So the real question here is, is there a search backend that gives me the desired functionality, and does haystack expose that functionality?
The answer to that is, you can probably use elasticsearch*, but note the asterix.
Generally, when creating a search index, it's a good idea to think about the documents in the same way you might if you were creating a no-rel database and you want those documents to be as flat as possible.
So one possibility might be to have an array of char fields on a paperreview index. The array would contain all of the related foreign key references.
Another might be to use "nested documents" in elasticsearch.
And lastly, to use "parent/child documents" in elasticsearch.

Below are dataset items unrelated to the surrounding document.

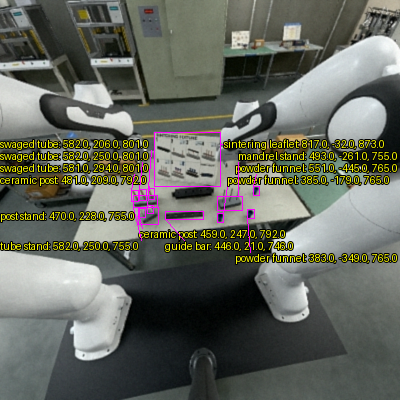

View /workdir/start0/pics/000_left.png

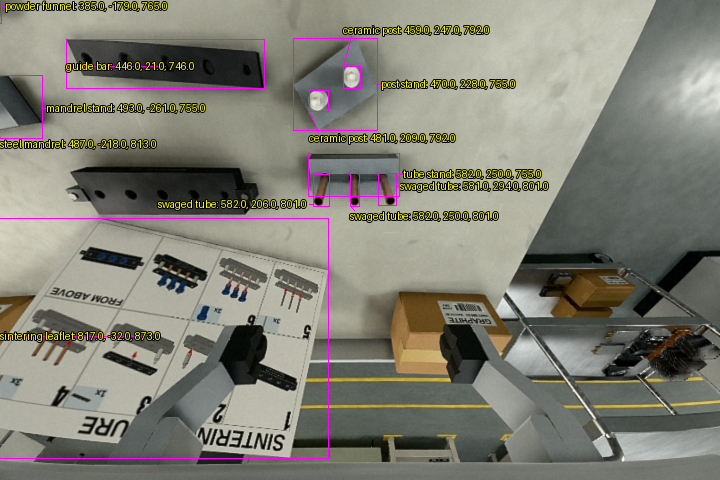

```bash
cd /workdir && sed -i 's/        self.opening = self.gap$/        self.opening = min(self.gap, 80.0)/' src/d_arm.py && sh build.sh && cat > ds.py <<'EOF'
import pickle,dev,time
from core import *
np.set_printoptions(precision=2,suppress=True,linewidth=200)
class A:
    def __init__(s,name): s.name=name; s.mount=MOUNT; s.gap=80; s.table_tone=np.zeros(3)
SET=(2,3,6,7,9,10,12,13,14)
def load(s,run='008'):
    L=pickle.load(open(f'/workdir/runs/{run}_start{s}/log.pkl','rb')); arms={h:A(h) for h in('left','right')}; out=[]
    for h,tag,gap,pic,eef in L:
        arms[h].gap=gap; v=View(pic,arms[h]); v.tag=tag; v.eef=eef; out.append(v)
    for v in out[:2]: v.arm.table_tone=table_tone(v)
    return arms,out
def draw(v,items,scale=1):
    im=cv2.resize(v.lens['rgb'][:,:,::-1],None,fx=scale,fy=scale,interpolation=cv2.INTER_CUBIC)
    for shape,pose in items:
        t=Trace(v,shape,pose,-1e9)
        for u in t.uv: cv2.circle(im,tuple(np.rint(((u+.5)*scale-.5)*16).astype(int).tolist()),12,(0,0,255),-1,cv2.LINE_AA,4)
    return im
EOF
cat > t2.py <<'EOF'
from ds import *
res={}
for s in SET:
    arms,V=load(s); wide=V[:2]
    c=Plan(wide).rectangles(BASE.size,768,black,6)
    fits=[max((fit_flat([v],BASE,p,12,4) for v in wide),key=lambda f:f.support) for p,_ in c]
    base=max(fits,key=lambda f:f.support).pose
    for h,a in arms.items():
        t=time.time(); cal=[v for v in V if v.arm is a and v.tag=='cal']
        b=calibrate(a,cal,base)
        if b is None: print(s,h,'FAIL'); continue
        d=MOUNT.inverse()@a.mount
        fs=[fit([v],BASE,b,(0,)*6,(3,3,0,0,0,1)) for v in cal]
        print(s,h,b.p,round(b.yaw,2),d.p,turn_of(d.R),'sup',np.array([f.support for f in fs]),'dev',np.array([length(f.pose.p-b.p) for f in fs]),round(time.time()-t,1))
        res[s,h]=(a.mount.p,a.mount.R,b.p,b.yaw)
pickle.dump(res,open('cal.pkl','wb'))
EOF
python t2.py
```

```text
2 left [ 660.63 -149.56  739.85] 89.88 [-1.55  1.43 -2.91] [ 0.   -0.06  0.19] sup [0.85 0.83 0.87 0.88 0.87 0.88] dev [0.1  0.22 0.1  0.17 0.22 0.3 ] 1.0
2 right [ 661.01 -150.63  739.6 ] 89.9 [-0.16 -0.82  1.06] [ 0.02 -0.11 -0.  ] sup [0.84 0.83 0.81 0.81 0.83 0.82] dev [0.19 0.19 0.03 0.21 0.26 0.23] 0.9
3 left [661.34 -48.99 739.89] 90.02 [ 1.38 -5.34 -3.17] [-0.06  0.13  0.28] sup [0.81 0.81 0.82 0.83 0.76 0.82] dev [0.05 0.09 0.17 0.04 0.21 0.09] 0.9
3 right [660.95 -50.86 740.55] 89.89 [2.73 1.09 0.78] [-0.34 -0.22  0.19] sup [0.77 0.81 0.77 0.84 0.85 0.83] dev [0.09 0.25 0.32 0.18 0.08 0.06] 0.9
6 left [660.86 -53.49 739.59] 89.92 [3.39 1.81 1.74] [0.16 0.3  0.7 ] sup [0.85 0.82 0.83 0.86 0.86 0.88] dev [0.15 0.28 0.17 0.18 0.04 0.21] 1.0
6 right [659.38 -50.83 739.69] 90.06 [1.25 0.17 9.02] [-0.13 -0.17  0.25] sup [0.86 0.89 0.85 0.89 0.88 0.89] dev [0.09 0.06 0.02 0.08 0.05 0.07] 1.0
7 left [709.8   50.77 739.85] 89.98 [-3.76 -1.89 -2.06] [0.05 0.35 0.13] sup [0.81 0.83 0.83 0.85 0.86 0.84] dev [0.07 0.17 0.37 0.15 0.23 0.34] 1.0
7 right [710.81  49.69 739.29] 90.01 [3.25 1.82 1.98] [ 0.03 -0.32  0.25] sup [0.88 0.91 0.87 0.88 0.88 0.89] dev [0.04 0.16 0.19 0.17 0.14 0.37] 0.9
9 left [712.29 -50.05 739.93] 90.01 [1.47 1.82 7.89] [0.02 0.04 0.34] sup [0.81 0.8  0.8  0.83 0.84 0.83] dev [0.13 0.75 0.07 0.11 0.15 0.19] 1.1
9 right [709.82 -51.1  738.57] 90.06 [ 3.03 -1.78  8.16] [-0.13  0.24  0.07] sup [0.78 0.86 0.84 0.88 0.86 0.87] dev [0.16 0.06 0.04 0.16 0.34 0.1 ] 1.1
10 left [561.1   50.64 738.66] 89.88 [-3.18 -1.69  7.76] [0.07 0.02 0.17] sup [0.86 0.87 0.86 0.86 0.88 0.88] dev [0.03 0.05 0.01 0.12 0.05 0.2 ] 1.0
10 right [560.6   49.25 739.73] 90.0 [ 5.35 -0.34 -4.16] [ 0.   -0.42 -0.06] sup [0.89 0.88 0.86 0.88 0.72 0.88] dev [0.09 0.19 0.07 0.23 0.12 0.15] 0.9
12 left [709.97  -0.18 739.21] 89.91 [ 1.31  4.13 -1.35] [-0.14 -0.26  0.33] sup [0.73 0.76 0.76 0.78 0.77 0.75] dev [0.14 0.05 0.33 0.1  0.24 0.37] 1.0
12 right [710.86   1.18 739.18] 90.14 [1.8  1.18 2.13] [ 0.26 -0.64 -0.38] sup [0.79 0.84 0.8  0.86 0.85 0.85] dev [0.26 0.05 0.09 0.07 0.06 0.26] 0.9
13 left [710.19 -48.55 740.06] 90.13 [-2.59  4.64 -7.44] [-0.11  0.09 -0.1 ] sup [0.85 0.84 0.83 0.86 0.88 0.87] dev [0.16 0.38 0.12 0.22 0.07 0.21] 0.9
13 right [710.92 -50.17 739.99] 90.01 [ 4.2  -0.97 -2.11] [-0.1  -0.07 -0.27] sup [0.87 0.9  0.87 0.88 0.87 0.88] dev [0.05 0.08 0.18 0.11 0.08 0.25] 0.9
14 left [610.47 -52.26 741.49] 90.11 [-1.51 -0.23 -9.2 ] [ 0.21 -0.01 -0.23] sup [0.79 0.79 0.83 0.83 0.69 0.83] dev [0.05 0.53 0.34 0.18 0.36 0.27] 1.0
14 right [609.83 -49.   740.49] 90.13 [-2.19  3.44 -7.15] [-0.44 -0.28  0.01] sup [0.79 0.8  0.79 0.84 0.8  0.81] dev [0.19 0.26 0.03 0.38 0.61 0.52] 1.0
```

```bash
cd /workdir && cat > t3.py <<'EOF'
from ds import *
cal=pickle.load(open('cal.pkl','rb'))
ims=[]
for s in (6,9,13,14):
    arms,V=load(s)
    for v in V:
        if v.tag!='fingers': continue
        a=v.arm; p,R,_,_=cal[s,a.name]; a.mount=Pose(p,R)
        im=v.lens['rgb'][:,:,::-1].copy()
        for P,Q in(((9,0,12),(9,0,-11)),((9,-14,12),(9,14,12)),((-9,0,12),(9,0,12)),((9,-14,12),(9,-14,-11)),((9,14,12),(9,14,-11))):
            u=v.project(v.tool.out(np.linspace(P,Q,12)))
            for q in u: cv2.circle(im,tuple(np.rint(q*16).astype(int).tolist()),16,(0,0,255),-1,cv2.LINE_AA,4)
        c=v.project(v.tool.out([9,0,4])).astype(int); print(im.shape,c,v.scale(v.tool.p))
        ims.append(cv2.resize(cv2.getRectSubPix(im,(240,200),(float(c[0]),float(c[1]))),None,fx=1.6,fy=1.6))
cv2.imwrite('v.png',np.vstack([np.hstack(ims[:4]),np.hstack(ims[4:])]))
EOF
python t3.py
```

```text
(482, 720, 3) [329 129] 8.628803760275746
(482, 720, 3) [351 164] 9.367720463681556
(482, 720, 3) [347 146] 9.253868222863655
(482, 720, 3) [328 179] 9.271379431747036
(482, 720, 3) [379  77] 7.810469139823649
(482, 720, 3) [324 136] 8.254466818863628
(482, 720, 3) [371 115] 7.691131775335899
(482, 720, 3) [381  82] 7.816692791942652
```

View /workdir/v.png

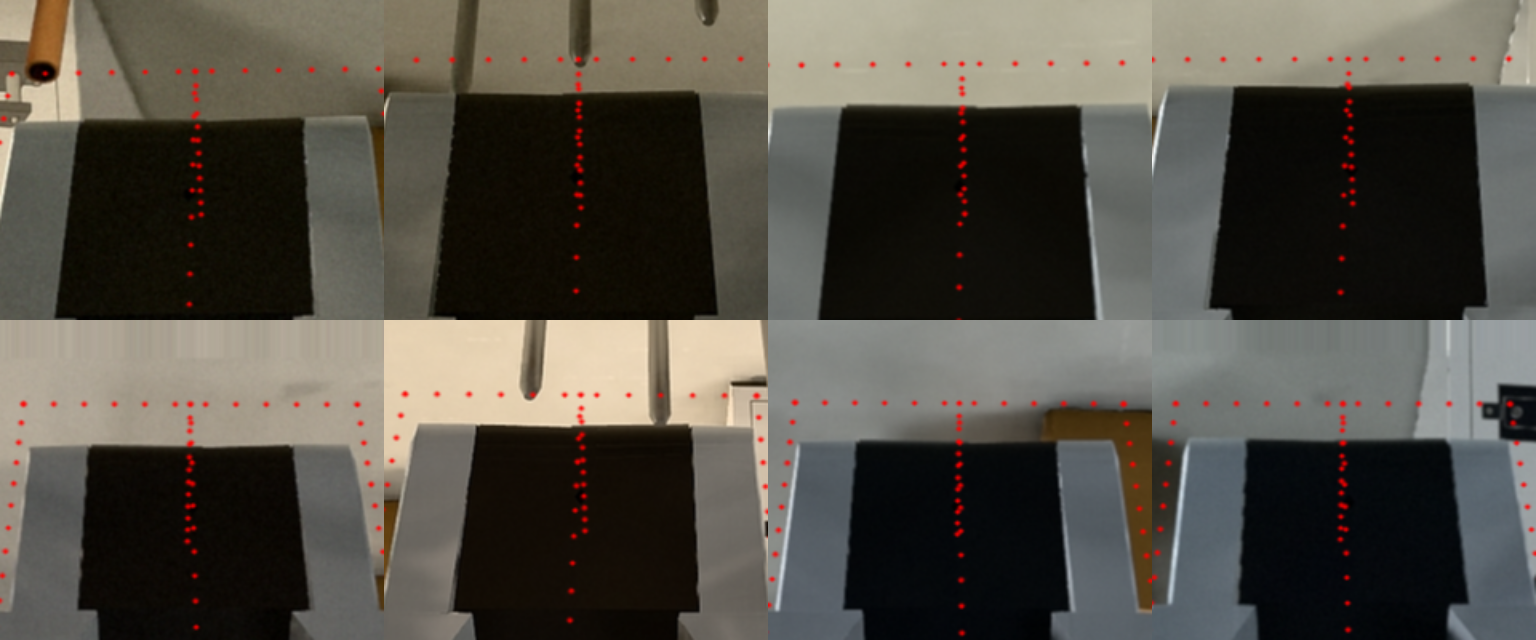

You can still use haystack for indexing, with some hacking, but you will probably want to use one of the raw backends directly, such as pyelasticsearch or pyes.
http://www.elasticsearch.org/guide/reference/mapping/nested-type/
http://www.elasticsearch.org/guide/reference/mapping/parent-field/
http://pyelasticsearch.readthedocs.org/en/latest/
http://pyes.readthedocs.org/en/latest/
I know this question is older, but I spent some time investigation this recently and answered this as well here but it is actually not too hard to implement this yourself, and wanted to share.
I found the SearchVector/SearchQuery approach actually does not catch all cases, for example partial words (see https://www.fusionbox.com/blog/detail/partial-word-search-with-postgres-full-text-search-in-django/632/ for reference). You can implement your own without much trouble, depending on your constraints.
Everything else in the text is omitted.